Singaporean economic experts evaluate Vietnamese economic prospects

VOV.VN - Economic experts in the financial and securities sectors from Singapore have stated that the Vietnamese economy has made a recovery in the third quarter of the year, despite its growth rate being weaker than forecast, with annual gross domestic product (GDP) growth reaching between 2.8% and 2.9%.

The nation’s GDP during the last quarter rebounded to 2.6% on-year, a significant rise from 0.4% in the previous quarter, although lower than the 2.7% predicted by private sector economists.

This indicates that the country’s recovery rate remains weak, largely caused following the recurrence of the novel coronavirus (COVID-19) pandemic in the central city of Da Nang in late July, according to UOB Bank research team leader Suan Teck Kin.

At present, Vietnamese authorities have successfully brought the pandemic under control and business activities have since made a return to normal, although they are still below their usual  level.

Economists Linda Liu and Chua Hak Bin of Maybank Kim Eng Securities Company believe that the nation has escaped recession amid the raging pandemic, although recovery has weakened due to the impact of the second outbreak.

Furthermore, Suan Teck Kin said that despite the worst impact of the pandemic appearing to be over, with signs that it is abating in other Asian countries, there is still "a long way to go" before the Vietnamese economy can return to pre-pandemic levels.

Current data indicates a "weak recovery" for the industry and service sectors, which makes up over 70% of the national economy. The service sector, which is heavily dependent on domestic tourism, has been hit by closed borders worldwide, with the situation anticipated to be bleak for some time.

Kim has hopes that the local economy will start to recover ahead in the fourth quarter of the year, but at a limited speed due to the impact of the ongoing pandemic. Indeed, the country is likely to achieve 4% GDP growth during the fourth quarter, with GDP growth for the entire year expected to be at 2.8%, he added.

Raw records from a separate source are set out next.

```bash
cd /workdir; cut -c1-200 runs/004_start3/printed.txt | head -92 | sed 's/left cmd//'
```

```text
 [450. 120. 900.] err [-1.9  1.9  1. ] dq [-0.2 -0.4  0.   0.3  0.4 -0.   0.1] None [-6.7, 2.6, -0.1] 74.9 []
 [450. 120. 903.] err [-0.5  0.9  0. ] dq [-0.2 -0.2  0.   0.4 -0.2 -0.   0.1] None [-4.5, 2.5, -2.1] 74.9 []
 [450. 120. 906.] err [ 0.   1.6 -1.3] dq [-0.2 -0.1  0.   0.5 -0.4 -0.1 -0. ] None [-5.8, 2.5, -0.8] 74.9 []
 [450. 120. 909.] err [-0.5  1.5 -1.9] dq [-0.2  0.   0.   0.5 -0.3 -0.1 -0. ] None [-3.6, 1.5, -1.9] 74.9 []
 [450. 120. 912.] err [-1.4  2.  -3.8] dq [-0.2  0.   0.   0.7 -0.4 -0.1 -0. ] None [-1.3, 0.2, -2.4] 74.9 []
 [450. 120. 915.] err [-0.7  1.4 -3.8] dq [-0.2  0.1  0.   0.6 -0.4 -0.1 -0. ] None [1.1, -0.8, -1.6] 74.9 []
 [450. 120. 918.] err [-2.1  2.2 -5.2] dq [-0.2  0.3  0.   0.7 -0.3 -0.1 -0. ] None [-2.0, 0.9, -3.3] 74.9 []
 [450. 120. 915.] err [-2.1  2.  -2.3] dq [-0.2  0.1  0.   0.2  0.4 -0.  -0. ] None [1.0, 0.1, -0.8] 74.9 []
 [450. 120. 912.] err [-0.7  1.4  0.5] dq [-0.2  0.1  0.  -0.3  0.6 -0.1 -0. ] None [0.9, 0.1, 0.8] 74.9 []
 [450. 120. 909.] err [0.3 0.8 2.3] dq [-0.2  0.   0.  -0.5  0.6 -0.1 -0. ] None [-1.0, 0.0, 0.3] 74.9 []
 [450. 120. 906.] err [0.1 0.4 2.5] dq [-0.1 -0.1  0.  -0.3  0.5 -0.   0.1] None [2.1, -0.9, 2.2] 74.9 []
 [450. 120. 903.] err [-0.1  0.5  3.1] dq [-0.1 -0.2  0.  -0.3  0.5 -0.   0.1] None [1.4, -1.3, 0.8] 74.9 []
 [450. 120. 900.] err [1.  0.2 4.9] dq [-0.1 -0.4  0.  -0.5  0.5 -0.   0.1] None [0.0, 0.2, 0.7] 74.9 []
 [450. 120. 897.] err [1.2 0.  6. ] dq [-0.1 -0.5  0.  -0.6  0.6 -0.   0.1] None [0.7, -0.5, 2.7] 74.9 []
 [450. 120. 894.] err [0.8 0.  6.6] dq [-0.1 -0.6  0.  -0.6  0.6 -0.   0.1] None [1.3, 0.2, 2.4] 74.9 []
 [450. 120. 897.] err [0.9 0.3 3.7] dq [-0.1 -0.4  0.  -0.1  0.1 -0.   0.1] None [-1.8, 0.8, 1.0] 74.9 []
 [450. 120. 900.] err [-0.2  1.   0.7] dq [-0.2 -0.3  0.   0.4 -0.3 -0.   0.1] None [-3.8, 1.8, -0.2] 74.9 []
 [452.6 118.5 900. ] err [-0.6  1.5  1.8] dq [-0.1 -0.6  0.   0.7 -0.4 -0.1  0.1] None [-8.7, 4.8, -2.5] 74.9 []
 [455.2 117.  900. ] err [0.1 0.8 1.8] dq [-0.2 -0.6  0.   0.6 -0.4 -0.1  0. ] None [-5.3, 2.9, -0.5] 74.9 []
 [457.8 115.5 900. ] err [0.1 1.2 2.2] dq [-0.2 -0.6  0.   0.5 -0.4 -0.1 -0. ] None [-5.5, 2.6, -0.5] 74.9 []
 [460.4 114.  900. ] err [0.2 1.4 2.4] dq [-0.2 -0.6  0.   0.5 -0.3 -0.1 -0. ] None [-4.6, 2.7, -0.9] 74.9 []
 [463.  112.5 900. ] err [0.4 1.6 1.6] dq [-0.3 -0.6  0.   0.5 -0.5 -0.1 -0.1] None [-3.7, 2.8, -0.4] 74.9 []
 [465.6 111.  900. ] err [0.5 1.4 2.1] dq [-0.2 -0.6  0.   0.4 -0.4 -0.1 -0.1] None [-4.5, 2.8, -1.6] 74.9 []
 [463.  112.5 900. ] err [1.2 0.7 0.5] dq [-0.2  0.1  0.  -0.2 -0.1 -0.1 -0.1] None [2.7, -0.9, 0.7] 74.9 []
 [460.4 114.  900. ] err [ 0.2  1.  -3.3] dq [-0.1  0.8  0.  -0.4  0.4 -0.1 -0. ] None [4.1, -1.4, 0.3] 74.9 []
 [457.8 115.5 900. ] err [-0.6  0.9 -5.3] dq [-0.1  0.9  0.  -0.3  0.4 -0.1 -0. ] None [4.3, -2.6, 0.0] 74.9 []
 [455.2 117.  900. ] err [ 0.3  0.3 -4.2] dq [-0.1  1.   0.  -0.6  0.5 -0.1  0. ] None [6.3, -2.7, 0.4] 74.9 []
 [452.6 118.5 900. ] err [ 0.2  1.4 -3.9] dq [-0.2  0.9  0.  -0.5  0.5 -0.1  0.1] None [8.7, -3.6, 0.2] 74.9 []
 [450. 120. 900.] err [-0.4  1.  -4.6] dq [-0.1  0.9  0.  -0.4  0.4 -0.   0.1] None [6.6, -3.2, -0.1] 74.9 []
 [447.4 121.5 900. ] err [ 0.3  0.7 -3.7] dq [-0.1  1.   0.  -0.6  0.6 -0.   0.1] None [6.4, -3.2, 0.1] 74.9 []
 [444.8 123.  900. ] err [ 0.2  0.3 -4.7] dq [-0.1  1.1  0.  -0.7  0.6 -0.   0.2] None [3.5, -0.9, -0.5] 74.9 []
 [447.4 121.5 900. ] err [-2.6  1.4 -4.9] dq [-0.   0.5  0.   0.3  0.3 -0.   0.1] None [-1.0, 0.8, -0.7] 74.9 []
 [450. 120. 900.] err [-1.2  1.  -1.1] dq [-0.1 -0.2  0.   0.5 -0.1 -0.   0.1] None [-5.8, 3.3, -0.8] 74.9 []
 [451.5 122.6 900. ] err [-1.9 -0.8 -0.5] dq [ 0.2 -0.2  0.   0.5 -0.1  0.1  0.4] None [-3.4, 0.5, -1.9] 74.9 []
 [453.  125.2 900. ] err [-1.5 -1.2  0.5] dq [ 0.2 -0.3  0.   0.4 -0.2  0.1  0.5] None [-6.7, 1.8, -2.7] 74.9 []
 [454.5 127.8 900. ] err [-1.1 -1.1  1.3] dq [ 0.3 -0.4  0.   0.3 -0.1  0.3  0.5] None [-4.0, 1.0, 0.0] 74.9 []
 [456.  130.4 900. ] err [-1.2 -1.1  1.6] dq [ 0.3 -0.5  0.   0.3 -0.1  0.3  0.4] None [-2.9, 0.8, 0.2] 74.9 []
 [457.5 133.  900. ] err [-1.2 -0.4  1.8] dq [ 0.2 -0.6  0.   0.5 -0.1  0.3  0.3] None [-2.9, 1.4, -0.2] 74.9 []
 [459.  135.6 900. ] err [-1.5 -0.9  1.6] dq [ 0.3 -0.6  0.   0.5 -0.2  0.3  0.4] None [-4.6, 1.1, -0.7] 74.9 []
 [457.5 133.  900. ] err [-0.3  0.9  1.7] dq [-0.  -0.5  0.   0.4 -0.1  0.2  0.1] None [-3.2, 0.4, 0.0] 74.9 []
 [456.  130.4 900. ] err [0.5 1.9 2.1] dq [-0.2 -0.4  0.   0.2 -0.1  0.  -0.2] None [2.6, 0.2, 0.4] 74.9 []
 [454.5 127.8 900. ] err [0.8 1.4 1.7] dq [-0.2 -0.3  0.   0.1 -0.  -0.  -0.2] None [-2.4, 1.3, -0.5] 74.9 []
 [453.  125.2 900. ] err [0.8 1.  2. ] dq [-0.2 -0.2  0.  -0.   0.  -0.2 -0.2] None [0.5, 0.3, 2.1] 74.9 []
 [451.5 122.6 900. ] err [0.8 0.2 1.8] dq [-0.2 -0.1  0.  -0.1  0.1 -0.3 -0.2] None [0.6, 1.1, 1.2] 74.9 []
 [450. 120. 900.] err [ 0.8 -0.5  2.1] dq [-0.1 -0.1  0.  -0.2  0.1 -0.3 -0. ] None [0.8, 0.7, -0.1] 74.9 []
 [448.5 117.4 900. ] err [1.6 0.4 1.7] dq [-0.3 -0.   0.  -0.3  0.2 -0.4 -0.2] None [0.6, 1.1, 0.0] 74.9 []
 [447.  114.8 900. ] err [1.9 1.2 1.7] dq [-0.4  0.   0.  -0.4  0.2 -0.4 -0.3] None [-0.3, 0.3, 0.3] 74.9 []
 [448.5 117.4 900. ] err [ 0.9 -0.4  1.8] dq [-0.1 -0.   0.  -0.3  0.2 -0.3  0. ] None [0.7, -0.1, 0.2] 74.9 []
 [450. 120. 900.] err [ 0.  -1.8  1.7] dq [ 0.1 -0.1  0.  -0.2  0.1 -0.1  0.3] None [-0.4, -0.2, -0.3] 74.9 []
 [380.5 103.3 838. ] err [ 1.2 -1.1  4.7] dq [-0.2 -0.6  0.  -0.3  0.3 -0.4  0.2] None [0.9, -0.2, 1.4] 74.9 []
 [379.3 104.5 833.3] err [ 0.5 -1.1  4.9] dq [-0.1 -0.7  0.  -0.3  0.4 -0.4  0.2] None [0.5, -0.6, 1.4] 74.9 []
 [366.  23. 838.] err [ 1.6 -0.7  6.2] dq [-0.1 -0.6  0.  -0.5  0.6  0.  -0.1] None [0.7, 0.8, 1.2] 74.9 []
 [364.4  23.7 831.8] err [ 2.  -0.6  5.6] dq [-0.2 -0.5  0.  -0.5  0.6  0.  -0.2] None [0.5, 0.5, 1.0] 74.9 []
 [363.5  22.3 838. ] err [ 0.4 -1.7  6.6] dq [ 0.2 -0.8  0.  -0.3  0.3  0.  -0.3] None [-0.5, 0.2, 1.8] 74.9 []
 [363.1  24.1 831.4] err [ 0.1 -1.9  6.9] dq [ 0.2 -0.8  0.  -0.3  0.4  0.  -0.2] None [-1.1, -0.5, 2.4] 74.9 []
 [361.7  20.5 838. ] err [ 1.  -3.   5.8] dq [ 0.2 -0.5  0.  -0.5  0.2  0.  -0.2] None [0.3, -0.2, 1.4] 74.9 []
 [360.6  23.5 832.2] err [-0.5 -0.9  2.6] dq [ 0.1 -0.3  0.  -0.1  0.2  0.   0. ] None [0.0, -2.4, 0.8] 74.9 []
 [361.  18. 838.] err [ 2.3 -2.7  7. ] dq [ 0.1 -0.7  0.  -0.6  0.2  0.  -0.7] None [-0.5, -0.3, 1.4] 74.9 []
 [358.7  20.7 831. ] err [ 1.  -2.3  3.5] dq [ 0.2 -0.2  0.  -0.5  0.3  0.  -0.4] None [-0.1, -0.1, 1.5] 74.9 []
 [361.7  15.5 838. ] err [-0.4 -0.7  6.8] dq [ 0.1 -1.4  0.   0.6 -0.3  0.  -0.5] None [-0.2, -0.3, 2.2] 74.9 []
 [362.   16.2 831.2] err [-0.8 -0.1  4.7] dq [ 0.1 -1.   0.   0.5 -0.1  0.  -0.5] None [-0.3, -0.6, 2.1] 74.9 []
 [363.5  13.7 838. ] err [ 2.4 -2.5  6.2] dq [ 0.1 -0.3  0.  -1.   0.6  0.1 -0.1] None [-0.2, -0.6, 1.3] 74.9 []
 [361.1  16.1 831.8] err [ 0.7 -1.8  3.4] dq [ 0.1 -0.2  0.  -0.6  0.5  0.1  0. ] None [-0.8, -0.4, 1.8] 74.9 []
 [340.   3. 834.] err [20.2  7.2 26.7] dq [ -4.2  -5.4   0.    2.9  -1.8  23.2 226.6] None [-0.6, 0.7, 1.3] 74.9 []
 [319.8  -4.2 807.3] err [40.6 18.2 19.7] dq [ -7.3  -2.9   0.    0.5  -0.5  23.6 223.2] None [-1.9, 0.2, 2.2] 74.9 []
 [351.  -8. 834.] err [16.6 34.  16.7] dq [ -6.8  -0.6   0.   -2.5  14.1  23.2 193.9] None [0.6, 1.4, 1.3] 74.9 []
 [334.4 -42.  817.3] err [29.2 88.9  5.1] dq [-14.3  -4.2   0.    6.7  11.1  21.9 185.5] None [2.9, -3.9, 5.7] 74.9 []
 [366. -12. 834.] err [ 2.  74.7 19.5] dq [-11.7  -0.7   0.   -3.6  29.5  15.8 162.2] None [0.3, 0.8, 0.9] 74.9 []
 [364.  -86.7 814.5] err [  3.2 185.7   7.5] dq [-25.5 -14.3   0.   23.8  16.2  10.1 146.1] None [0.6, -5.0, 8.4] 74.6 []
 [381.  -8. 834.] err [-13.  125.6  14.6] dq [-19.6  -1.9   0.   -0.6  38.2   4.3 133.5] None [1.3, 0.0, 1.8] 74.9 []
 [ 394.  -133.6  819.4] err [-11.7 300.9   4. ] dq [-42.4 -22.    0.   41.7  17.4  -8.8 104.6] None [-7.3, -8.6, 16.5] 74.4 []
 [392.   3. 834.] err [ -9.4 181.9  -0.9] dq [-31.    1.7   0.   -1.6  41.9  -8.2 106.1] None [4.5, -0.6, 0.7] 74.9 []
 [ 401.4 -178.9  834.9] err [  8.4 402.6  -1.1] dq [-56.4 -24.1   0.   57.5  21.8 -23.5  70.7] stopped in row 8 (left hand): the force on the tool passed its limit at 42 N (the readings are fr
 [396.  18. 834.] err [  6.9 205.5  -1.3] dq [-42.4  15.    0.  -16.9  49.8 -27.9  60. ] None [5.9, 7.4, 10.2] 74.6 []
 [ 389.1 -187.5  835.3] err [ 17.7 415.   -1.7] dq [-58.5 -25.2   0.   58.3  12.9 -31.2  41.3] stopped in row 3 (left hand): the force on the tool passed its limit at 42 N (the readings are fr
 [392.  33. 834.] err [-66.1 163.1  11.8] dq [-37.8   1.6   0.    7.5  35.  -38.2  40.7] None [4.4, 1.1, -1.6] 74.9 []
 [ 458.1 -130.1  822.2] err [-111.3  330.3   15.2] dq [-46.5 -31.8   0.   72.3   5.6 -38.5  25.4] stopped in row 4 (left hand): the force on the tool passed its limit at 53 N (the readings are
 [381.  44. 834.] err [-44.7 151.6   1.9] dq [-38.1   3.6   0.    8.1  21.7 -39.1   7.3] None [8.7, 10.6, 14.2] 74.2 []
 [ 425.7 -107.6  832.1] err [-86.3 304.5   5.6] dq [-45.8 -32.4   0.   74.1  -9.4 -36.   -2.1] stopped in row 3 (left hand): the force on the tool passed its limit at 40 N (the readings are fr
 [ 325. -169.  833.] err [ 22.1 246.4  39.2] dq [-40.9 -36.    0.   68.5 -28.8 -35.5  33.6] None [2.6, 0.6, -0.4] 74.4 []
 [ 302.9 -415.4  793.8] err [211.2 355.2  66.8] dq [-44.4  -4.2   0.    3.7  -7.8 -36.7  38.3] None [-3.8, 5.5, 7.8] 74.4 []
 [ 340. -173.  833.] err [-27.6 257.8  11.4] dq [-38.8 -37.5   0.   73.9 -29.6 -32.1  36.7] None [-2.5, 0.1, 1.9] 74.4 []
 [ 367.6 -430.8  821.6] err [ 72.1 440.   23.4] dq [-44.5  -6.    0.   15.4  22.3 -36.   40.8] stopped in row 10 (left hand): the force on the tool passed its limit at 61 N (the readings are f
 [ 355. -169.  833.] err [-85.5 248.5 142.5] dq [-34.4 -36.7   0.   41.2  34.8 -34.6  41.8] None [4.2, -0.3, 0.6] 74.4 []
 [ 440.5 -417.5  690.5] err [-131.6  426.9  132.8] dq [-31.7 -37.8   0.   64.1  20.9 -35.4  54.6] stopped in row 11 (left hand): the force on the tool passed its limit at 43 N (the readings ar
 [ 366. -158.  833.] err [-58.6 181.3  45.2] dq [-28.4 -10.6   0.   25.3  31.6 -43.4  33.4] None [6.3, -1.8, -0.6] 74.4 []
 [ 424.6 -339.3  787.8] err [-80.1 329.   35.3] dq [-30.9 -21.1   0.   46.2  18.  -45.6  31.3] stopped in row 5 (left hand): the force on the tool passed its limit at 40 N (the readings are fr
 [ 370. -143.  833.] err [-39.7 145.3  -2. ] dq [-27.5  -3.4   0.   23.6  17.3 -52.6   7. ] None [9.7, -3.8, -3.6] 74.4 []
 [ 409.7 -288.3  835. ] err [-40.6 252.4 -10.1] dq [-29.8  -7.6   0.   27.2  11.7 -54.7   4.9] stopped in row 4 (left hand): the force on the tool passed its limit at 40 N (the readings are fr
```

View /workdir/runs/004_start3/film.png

As a result of these forecasts, economists from Maybank Kim Eng have lowered their forecast for the nation’s fourth quarter GDP growth from its previous level of 6% to 4.5%, whilst their expectations for GDP growth for the whole year has fallen from 3.6% to 2.9%, stating that "the recovery seems to be weakening".

These experts believe that the industry and construction sectors will continue to lead the recovery, while the service sectors will suffer a further decline due to lower demand and a lack of a real tourism recovery.

However, experts at Maybank Kim Eng noted positive signs, with the retail commodity sector posting a higher than expected recovery with an increase from 3.6% in August to 4.9% in September. This showed that services that do not relate to tourism are starting to follow the recovery trend.